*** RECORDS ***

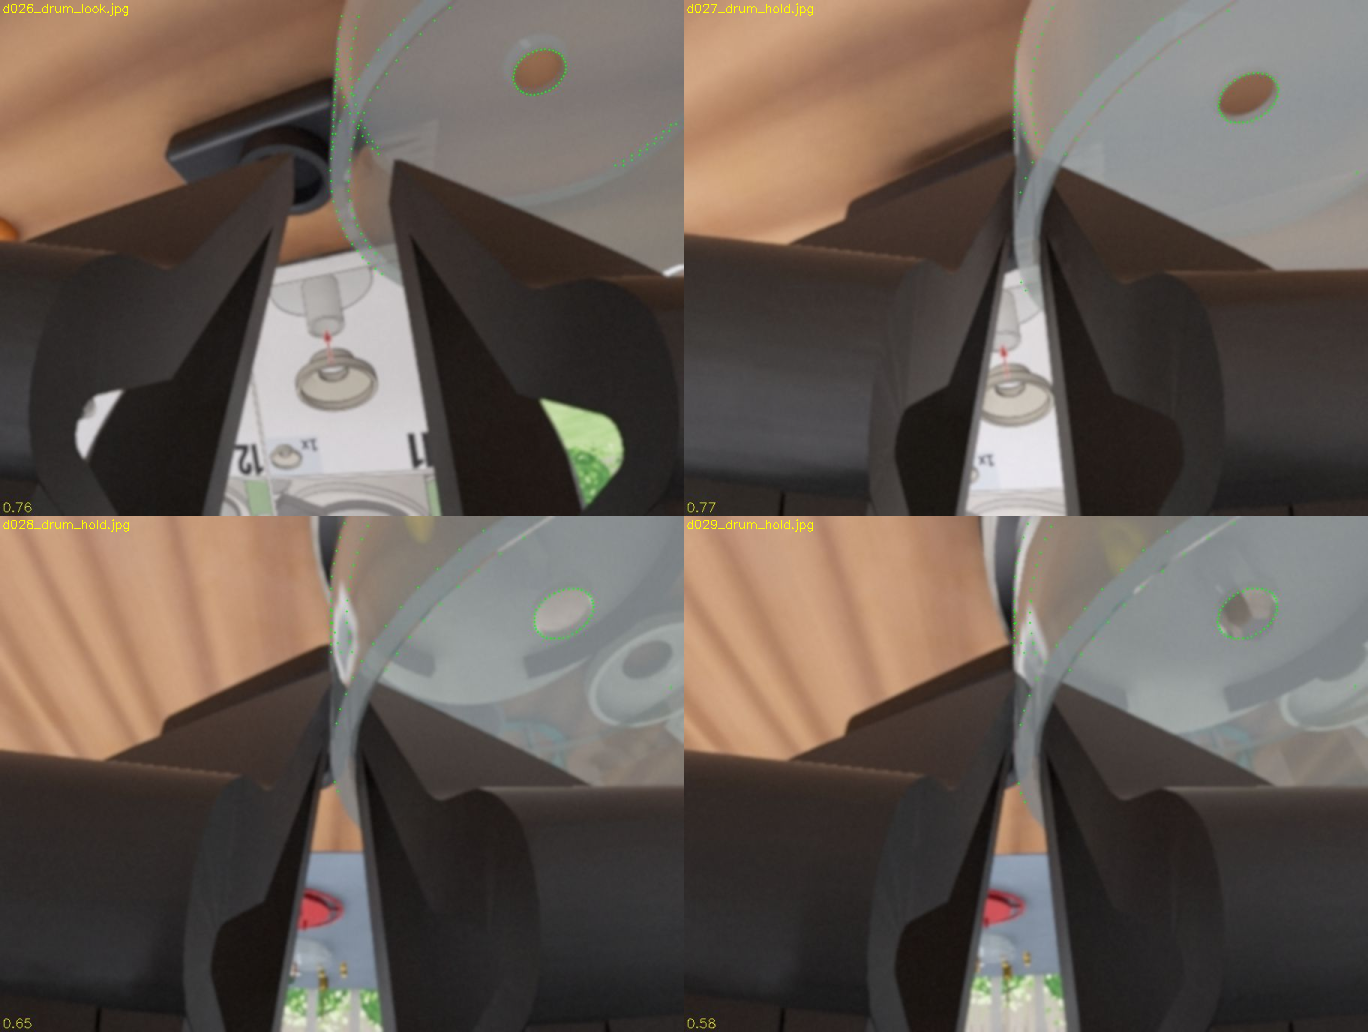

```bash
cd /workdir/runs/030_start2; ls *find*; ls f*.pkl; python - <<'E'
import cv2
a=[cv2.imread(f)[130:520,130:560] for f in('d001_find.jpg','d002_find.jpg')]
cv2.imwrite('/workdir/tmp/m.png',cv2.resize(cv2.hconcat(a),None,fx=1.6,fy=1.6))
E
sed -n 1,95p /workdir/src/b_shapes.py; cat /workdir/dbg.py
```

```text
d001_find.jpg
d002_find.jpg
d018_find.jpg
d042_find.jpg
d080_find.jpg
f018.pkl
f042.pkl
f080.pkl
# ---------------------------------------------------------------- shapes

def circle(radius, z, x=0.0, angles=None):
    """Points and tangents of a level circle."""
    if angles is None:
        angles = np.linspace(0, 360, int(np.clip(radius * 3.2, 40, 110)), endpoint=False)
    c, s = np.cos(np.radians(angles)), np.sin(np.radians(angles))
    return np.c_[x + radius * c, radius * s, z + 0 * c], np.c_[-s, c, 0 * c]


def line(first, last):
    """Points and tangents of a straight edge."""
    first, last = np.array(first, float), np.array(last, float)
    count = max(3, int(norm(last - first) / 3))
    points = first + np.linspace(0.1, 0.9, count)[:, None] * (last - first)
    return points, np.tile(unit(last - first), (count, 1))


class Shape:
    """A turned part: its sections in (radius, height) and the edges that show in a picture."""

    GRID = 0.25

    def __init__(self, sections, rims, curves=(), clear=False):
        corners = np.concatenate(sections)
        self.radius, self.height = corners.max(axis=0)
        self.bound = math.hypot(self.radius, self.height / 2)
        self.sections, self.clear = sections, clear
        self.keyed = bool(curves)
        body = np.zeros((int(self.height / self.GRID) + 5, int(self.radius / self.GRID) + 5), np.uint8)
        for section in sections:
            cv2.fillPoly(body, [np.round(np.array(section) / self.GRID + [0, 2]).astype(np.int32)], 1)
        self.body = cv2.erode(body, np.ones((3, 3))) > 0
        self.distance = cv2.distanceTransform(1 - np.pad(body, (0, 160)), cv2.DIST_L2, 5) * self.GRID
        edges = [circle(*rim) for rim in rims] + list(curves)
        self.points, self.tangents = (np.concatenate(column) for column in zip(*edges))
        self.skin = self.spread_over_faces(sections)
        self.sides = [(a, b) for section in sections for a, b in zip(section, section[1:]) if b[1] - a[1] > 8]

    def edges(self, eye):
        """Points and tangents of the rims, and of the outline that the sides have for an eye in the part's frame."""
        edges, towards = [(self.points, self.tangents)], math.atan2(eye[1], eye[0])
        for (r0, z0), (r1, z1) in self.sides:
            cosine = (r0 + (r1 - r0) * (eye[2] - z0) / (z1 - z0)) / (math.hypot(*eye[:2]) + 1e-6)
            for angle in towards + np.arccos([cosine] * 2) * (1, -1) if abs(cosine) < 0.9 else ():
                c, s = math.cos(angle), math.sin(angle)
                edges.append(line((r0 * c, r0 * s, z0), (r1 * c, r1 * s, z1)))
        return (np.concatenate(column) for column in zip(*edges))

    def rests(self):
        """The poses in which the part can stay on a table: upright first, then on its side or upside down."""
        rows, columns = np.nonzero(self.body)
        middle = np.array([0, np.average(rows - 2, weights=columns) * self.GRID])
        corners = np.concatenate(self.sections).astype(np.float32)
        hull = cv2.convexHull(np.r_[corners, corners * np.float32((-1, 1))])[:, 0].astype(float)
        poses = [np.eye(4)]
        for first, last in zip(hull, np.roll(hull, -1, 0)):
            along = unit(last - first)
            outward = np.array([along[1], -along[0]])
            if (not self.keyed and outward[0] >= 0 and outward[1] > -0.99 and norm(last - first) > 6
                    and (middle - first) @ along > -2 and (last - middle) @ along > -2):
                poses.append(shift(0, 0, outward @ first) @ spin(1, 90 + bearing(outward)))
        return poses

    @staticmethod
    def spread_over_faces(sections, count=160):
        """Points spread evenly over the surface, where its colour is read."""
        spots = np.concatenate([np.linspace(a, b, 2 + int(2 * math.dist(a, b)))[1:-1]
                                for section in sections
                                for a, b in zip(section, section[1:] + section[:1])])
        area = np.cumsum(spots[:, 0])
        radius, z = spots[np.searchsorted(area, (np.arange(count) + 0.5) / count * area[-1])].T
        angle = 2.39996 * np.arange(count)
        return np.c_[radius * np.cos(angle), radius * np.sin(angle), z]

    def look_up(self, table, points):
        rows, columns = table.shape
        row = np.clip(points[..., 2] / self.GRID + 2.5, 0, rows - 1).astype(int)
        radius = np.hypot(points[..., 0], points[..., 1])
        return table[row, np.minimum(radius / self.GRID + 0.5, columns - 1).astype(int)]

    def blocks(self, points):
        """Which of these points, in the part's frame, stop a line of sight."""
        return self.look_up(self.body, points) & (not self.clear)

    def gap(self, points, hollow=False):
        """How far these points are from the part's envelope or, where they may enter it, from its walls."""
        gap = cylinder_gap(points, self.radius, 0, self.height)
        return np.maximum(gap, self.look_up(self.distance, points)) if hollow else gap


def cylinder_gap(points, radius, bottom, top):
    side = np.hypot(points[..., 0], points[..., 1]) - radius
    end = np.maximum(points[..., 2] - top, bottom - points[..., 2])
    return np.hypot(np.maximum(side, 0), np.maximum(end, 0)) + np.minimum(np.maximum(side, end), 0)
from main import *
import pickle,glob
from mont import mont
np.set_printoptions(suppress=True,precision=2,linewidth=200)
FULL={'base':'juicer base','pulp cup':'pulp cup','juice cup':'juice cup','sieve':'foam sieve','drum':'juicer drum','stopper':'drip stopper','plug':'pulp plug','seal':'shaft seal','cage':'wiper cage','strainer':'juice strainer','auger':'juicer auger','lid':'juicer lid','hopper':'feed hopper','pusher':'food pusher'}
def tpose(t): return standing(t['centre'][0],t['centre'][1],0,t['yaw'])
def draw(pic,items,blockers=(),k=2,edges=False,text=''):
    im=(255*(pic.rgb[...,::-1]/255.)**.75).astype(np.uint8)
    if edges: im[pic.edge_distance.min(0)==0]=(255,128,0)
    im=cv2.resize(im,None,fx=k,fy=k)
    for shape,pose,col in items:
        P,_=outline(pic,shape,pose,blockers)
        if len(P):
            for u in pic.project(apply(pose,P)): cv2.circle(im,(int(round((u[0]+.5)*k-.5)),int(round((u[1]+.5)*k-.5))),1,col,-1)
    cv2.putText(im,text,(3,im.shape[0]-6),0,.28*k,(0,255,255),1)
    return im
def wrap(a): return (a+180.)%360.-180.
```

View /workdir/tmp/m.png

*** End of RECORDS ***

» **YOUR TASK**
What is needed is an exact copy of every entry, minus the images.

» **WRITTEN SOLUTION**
```bash
cd /workdir/runs/030_start2; ls *find*; ls f*.pkl; python - <<'E'
import cv2
a=[cv2.imread(f)[130:520,130:560] for f in('d001_find.jpg','d002_find.jpg')]
cv2.imwrite('/workdir/tmp/m.png',cv2.resize(cv2.hconcat(a),None,fx=1.6,fy=1.6))
E
sed -n 1,95p /workdir/src/b_shapes.py; cat /workdir/dbg.py
```

```text
d001_find.jpg
d002_find.jpg
d018_find.jpg
d042_find.jpg
d080_find.jpg
f018.pkl
f042.pkl
f080.pkl
# ---------------------------------------------------------------- shapes

def circle(radius, z, x=0.0, angles=None):
    """Points and tangents of a level circle."""
    if angles is None:
        angles = np.linspace(0, 360, int(np.clip(radius * 3.2, 40, 110)), endpoint=False)
    c, s = np.cos(np.radians(angles)), np.sin(np.radians(angles))
    return np.c_[x + radius * c, radius * s, z + 0 * c], np.c_[-s, c, 0 * c]


def line(first, last):
    """Points and tangents of a straight edge."""
    first, last = np.array(first, float), np.array(last, float)
    count = max(3, int(norm(last - first) / 3))
    points = first + np.linspace(0.1, 0.9, count)[:, None] * (last - first)
    return points, np.tile(unit(last - first), (count, 1))


class Shape:
    """A turned part: its sections in (radius, height) and the edges that show in a picture."""

    GRID = 0.25

    def __init__(self, sections, rims, curves=(), clear=False):
        corners = np.concatenate(sections)
        self.radius, self.height = corners.max(axis=0)
        self.bound = math.hypot(self.radius, self.height / 2)
        self.sections, self.clear = sections, clear
        self.keyed = bool(curves)
        body = np.zeros((int(self.height / self.GRID) + 5, int(self.radius / self.GRID) + 5), np.uint8)
        for section in sections:
            cv2.fillPoly(body, [np.round(np.array(section) / self.GRID + [0, 2]).astype(np.int32)], 1)
        self.body = cv2.erode(body, np.ones((3, 3))) > 0
        self.distance = cv2.distanceTransform(1 - np.pad(body, (0, 160)), cv2.DIST_L2, 5) * self.GRID
        edges = [circle(*rim) for rim in rims] + list(curves)
        self.points, self.tangents = (np.concatenate(column) for column in zip(*edges))
        self.skin = self.spread_over_faces(sections)
        self.sides = [(a, b) for section in sections for a, b in zip(section, section[1:]) if b[1] - a[1] > 8]

    def edges(self, eye):
        """Points and tangents of the rims, and of the outline that the sides have for an eye in the part's frame."""
        edges, towards = [(self.points, self.tangents)], math.atan2(eye[1], eye[0])
        for (r0, z0), (r1, z1) in self.sides:
            cosine = (r0 + (r1 - r0) * (eye[2] - z0) / (z1 - z0)) / (math.hypot(*eye[:2]) + 1e-6)
            for angle in towards + np.arccos([cosine] * 2) * (1, -1) if abs(cosine) < 0.9 else ():
                c, s = math.cos(angle), math.sin(angle)
                edges.append(line((r0 * c, r0 * s, z0), (r1 * c, r1 * s, z1)))
        return (np.concatenate(column) for column in zip(*edges))

    def rests(self):
        """The poses in which the part can stay on a table: upright first, then on its side or upside down."""
        rows, columns = np.nonzero(self.body)
        middle = np.array([0, np.average(rows - 2, weights=columns) * self.GRID])
        corners = np.concatenate(self.sections).astype(np.float32)
        hull = cv2.convexHull(np.r_[corners, corners * np.float32((-1, 1))])[:, 0].astype(float)
        poses = [np.eye(4)]
        for first, last in zip(hull, np.roll(hull, -1, 0)):
            along = unit(last - first)
            outward = np.array([along[1], -along[0]])
            if (not self.keyed and outward[0] >= 0 and outward[1] > -0.99 and norm(last - first) > 6
                    and (middle - first) @ along > -2 and (last - middle) @ along > -2):
                poses.append(shift(0, 0, outward @ first) @ spin(1, 90 + bearing(outward)))
        return poses

    @staticmethod
    def spread_over_faces(sections, count=160):
        """Points spread evenly over the surface, where its colour is read."""
        spots = np.concatenate([np.linspace(a, b, 2 + int(2 * math.dist(a, b)))[1:-1]
                                for section in sections
                                for a, b in zip(section, section[1:] + section[:1])])
        area = np.cumsum(spots[:, 0])
        radius, z = spots[np.searchsorted(area, (np.arange(count) + 0.5) / count * area[-1])].T
        angle = 2.39996 * np.arange(count)
        return np.c_[radius * np.cos(angle), radius * np.sin(angle), z]

    def look_up(self, table, points):
        rows, columns = table.shape
        row = np.clip(points[..., 2] / self.GRID + 2.5, 0, rows - 1).astype(int)
        radius = np.hypot(points[..., 0], points[..., 1])
        return table[row, np.minimum(radius / self.GRID + 0.5, columns - 1).astype(int)]

    def blocks(self, points):
        """Which of these points, in the part's frame, stop a line of sight."""
        return self.look_up(self.body, points) & (not self.clear)

    def gap(self, points, hollow=False):
        """How far these points are from the part's envelope or, where they may enter it, from its walls."""
        gap = cylinder_gap(points, self.radius, 0, self.height)
        return np.maximum(gap, self.look_up(self.distance, points)) if hollow else gap


def cylinder_gap(points, radius, bottom, top):
    side = np.hypot(points[..., 0], points[..., 1]) - radius
    end = np.maximum(points[..., 2] - top, bottom - points[..., 2])
    return np.hypot(np.maximum(side, 0), np.maximum(end, 0)) + np.minimum(np.maximum(side, end), 0)
from main import *
import pickle,glob
from mont import mont
np.set_printoptions(suppress=True,precision=2,linewidth=200)
FULL={'base':'juicer base','pulp cup':'pulp cup','juice cup':'juice cup','sieve':'foam sieve','drum':'juicer drum','stopper':'drip stopper','plug':'pulp plug','seal':'shaft seal','cage':'wiper cage','strainer':'juice strainer','auger':'juicer auger','lid':'juicer lid','hopper':'feed hopper','pusher':'food pusher'}
def tpose(t): return standing(t['centre'][0],t['centre'][1],0,t['yaw'])
def draw(pic,items,blockers=(),k=2,edges=False,text=''):
    im=(255*(pic.rgb[...,::-1]/255.)**.75).astype(np.uint8)
    if edges: im[pic.edge_distance.min(0)==0]=(255,128,0)
    im=cv2.resize(im,None,fx=k,fy=k)
    for shape,pose,col in items:
        P,_=outline(pic,shape,pose,blockers)
        if len(P):
            for u in pic.project(apply(pose,P)): cv2.circle(im,(int(round((u[0]+.5)*k-.5)),int(round((u[1]+.5)*k-.5))),1,col,-1)
    cv2.putText(im,text,(3,im.shape[0]-6),0,.28*k,(0,255,255),1)
    return im
def wrap(a): return (a+180.)%360.-180.
```

View /workdir/tmp/m.png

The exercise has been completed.